Israel is beginning to close the gash it put into Lebanon. Buildings that were damaged beyond repair are being shoved into rubble by bulldozers. The highways are opened, the people are returning to their homes and in the city of Tyre, home to the Phoenicians, Greeks and Romans, a carnival ferris wheel spins, ice cream is sold and a recorded voice from a minaret calls the faithful to prayer. There is, to hear some tell it, much to be thankful for.

There is, of course, devastation galore. Homes and buildings are gone forever. Debris is everywhere. The blackened hulks of cars sit dead on the road and the homeless camp out in deserted buildings, dazed looks on their faces. The war came up the coast road, from the Israeli border on the south to Beirut on the north, and everywhere it went it took buildings and walls, orchids and schools, and, of course, many lives.

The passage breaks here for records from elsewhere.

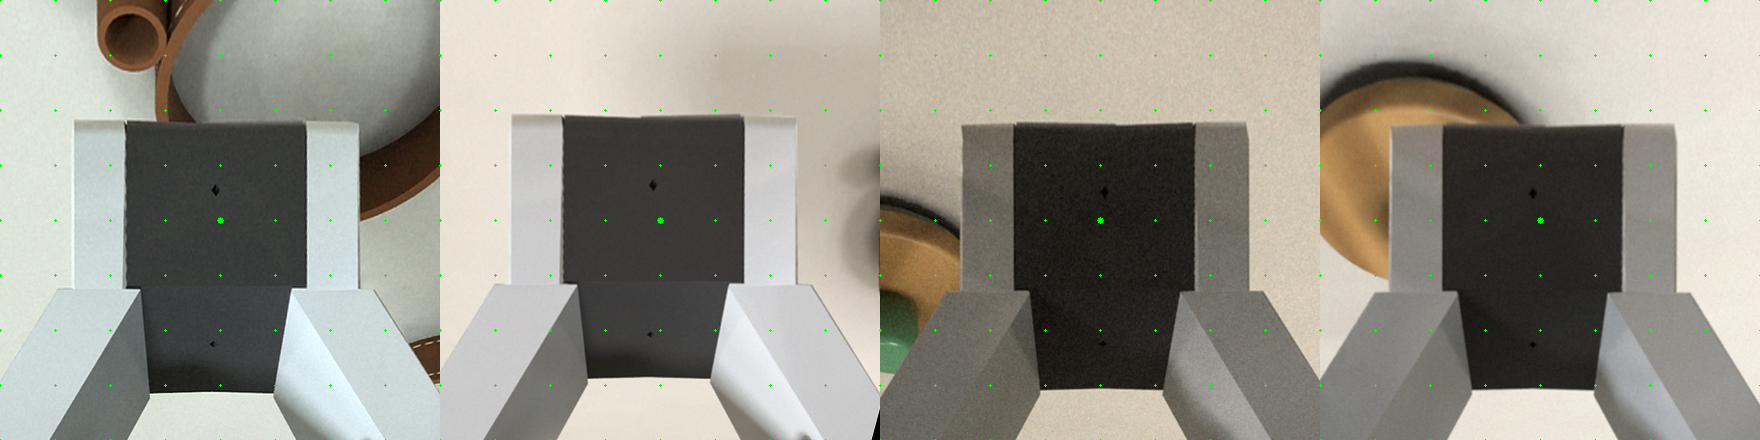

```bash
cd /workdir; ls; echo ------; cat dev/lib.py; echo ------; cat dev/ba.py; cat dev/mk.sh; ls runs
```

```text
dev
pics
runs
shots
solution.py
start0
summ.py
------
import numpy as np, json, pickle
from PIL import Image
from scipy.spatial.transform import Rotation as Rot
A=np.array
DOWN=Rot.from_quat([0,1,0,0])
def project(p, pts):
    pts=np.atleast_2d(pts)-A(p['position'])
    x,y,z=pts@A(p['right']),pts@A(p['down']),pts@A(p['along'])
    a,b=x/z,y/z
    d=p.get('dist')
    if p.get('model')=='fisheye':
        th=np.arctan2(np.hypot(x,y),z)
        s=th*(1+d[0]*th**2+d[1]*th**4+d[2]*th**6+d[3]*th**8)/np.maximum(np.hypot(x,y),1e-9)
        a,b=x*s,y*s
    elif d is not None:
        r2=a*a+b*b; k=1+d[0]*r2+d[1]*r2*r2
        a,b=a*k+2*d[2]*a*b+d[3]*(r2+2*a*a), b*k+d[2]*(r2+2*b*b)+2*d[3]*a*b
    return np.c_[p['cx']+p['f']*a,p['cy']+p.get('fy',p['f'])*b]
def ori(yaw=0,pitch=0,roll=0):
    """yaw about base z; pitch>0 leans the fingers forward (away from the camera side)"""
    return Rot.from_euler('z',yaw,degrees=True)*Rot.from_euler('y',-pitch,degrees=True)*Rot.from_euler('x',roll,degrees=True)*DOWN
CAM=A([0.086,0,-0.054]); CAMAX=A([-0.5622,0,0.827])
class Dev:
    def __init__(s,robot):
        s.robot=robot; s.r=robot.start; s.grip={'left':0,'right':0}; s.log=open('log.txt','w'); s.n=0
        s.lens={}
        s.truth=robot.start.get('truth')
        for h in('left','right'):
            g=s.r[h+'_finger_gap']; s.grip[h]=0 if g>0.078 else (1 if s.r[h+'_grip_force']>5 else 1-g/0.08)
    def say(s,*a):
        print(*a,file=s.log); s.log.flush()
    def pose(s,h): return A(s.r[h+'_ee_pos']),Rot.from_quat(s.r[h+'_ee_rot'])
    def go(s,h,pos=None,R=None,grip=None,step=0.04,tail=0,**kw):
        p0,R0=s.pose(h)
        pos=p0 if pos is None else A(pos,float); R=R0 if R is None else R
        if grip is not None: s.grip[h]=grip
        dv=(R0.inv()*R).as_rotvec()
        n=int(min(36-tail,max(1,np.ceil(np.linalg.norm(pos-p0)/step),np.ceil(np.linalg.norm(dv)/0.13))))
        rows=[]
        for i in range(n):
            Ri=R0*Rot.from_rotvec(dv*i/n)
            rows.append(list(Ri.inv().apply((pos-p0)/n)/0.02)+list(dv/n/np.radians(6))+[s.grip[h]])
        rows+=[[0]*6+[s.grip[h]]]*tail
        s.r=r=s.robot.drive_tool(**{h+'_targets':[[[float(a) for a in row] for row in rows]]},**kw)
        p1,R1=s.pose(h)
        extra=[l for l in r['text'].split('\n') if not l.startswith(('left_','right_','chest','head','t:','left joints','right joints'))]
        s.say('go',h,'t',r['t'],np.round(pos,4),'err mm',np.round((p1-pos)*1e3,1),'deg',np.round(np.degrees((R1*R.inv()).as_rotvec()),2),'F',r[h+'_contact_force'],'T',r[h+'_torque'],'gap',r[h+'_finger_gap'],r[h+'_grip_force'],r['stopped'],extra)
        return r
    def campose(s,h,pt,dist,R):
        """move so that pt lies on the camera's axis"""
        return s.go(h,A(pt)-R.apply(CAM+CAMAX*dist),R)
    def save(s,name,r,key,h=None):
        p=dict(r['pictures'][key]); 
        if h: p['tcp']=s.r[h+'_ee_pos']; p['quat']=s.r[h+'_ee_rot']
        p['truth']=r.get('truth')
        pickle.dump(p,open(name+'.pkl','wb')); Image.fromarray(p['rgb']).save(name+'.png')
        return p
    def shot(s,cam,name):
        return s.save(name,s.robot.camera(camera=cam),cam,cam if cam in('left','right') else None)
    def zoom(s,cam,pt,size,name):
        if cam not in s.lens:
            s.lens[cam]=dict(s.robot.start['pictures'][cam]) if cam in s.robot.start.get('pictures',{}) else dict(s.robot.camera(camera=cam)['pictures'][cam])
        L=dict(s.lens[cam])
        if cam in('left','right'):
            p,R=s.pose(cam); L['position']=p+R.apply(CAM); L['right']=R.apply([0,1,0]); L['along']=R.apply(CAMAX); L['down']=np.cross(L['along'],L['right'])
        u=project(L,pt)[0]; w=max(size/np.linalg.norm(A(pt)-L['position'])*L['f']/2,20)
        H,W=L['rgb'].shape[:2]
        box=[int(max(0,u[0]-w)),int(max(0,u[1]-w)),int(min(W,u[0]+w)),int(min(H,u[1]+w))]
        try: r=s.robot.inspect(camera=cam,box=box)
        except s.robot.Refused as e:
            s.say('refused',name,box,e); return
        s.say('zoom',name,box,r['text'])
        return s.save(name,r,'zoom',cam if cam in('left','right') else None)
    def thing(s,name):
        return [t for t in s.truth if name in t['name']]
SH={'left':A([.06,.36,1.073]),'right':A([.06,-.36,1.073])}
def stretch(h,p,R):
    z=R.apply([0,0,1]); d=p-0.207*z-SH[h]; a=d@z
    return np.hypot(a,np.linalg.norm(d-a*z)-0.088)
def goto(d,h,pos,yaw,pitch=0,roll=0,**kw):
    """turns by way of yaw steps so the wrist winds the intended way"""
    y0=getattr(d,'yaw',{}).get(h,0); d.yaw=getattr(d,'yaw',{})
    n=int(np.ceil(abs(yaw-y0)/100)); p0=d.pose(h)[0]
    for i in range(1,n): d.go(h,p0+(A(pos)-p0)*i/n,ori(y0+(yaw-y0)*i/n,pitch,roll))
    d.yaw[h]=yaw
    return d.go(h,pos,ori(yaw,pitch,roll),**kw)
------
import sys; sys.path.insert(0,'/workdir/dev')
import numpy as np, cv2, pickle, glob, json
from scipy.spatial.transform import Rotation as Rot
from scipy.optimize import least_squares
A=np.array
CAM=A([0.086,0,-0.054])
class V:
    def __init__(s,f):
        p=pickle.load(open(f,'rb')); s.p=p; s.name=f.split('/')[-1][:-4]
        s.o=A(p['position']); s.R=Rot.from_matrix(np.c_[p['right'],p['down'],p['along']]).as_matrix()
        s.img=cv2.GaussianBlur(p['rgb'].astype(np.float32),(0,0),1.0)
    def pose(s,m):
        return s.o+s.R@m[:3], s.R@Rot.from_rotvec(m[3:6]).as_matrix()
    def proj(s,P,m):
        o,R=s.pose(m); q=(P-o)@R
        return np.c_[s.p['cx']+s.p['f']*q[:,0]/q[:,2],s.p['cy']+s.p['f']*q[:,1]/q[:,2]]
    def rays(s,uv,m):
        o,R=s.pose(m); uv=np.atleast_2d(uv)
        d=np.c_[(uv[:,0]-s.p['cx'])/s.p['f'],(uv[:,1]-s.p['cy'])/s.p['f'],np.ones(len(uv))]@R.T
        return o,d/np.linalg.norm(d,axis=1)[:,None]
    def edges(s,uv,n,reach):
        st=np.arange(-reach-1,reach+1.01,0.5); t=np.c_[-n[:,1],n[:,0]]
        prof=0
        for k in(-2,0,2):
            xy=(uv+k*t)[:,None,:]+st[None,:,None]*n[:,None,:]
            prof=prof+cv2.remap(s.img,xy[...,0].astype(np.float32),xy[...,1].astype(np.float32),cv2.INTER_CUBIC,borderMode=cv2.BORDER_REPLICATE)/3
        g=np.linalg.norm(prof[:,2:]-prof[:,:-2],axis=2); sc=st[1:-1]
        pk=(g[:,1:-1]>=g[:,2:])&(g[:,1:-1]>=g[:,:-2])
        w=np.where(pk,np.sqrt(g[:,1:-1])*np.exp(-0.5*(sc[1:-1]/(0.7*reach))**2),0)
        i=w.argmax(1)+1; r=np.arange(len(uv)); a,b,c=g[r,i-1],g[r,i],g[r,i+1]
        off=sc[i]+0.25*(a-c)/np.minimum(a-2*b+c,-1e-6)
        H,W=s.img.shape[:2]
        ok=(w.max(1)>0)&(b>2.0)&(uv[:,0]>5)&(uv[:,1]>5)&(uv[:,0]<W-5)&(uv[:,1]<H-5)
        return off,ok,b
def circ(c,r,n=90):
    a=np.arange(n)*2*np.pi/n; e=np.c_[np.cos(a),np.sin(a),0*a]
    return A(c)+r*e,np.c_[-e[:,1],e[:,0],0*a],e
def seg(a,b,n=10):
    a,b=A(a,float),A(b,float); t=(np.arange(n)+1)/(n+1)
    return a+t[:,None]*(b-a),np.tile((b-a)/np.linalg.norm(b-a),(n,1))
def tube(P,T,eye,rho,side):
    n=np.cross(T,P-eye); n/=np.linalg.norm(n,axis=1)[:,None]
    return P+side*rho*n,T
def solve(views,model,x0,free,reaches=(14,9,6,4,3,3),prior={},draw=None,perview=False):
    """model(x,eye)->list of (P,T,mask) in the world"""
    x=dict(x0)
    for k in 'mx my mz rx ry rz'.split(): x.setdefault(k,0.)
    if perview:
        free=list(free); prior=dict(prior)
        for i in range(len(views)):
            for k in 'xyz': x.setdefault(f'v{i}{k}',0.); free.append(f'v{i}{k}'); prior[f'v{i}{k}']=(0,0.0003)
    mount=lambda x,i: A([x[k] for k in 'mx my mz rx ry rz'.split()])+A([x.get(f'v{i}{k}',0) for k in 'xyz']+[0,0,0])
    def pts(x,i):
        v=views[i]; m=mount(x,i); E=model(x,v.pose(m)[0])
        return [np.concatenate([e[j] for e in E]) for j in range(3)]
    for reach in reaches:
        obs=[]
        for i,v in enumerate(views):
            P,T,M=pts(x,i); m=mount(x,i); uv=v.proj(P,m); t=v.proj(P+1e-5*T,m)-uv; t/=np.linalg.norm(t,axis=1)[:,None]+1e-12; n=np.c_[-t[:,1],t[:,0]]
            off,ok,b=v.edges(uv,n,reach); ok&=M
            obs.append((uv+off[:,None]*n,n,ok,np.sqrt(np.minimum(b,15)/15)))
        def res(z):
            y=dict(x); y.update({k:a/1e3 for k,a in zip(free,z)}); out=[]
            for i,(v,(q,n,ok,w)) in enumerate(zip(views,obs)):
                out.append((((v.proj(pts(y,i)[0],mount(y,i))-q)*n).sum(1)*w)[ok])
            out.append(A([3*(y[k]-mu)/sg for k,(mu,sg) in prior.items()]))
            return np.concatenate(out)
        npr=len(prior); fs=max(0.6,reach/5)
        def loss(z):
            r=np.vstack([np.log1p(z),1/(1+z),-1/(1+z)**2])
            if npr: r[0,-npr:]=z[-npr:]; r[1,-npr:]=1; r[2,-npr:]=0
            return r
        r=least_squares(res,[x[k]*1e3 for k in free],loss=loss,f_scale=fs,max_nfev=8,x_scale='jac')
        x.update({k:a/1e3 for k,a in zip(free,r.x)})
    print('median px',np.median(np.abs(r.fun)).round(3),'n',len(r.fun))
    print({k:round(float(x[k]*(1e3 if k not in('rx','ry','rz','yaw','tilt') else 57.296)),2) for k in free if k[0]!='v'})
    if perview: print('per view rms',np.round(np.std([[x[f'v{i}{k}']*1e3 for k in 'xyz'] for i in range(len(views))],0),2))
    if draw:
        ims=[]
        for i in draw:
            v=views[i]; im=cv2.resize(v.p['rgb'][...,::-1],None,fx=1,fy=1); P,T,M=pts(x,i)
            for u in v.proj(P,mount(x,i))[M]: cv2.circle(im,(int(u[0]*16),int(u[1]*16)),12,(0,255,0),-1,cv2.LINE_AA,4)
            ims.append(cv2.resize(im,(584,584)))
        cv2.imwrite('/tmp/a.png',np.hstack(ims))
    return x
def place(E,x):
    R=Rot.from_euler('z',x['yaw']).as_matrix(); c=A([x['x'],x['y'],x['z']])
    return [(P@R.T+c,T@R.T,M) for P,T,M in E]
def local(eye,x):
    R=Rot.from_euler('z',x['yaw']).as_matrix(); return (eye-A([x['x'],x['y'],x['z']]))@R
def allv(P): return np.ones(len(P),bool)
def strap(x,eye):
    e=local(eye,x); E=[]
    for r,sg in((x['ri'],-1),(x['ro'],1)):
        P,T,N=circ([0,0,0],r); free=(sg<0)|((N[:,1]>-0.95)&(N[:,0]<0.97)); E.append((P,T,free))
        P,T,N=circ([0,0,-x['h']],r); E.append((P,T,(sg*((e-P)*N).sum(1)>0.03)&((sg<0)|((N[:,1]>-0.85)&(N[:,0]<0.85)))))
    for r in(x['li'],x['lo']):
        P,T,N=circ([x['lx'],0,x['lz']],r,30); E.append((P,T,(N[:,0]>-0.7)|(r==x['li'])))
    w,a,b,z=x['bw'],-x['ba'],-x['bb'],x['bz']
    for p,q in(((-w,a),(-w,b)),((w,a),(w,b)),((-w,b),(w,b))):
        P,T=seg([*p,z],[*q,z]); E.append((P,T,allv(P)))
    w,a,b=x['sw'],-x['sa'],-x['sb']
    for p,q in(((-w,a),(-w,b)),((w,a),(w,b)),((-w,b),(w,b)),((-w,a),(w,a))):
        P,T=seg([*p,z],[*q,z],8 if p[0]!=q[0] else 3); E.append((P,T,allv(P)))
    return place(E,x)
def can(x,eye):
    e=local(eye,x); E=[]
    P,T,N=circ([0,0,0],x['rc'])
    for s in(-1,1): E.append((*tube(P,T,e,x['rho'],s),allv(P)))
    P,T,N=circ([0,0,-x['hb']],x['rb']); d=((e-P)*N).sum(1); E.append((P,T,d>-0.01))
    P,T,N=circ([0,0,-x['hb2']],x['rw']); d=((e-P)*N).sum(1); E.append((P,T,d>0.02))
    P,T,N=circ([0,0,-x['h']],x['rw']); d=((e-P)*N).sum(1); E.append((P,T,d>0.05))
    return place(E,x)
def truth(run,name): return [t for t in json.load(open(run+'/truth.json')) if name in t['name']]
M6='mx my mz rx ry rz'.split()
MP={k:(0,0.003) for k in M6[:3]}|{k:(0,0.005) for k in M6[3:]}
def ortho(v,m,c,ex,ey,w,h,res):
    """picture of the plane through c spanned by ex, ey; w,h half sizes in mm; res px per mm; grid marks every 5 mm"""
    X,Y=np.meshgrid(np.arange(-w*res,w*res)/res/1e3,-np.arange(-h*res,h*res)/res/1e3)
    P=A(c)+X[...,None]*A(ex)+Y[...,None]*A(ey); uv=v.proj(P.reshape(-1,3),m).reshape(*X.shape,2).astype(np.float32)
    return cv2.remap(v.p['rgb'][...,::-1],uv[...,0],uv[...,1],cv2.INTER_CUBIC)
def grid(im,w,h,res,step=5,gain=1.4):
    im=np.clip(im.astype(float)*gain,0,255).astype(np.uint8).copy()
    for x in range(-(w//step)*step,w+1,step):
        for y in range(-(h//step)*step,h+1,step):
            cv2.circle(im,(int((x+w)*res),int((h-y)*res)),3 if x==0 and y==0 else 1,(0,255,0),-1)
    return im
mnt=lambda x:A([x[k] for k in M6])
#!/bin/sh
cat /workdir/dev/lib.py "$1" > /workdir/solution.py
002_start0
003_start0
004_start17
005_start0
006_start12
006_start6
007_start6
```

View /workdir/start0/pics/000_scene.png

But just how many lives is still a matter of dispute. It could be that among the missing of this war are some or many of the dead originally claimed by the PLO and Lebanese authorities. What you can see with your eye is that there has been no carpet bombing and little indiscriminate destruction. What there is is more than enough. Still, these things are hard to judge and the eye can see only so far. The destruction of West Beirut lies beyond the haze and some of the former PLO camps are still off limits to the press. One, Ein Hilwe, was, in the words of The Jerusalem Post, "totally reduced to rubble" after the Israelis dropped leaflets warning the residents to flee. Just how many stayed is anyone's guess. Already some of the damage is gone. Mounds of rubble mark the places where buildings stood and it is impossible from looking at them to tell if they were schools or houses or high-rises--or, for that matter, how many people might have been in them. By now the bodies are buried and the wounded have made their way to hospitals and from there to their homes.

But at Dr. Hammoud's hospital in Sidon, a seven story, starkly modern building, the administrator, Salim Mamlouk, provided approximately the same figures for dead and wounded that the Israelis did. Mamlouk speaks precisely. There were not more than 500 dead in the entire area, he said. The Israelis said 300, but neither figure is awfully high. The fighting was fierce here and parts of the town no longer exist, but the killing was not, it seems, indiscriminate.

In Tyre, the story was much the same. There, the local agricultural officer, Ibrahin Farhuri, entertained the Israelis with endless cups of coffee and tales of the PLO occupation. His home is still without electricity, his television set had taken a possible mortal shrapnel wound to the speaker and the walls of his home have been chipped and pockmarked by bullets. He had the high honor of hosting a firefight, but he is cheerful about it all--friendly to the Israelis, optimistic about the future.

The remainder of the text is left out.